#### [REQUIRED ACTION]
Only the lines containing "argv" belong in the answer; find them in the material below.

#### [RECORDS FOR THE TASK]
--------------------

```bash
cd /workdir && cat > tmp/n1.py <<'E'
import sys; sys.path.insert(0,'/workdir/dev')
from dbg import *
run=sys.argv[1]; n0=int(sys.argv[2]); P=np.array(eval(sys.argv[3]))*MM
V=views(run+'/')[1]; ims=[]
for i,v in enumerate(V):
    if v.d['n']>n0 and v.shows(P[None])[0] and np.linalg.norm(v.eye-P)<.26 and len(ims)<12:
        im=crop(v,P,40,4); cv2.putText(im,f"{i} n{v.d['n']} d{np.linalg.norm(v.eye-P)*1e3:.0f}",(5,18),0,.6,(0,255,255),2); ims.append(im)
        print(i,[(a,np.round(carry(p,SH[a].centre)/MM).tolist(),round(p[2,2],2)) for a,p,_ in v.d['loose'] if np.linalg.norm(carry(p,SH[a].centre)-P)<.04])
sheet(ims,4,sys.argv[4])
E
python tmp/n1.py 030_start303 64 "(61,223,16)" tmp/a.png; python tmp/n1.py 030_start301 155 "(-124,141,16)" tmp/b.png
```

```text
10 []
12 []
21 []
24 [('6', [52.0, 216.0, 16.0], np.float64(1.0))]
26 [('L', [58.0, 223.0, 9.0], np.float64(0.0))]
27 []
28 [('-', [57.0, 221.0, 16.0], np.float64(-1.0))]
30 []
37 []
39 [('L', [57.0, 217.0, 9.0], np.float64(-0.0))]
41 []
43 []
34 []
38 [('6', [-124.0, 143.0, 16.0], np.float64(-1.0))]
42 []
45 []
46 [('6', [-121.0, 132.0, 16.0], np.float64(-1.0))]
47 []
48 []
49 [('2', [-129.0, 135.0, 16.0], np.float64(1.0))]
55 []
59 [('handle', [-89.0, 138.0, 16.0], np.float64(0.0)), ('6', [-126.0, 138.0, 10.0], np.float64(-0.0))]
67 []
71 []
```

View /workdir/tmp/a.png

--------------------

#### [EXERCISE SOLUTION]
run=sys.argv[1]; n0=int(sys.argv[2]); P=np.array(eval(sys.argv[3]))*MM
sheet(ims,4,sys.argv[4])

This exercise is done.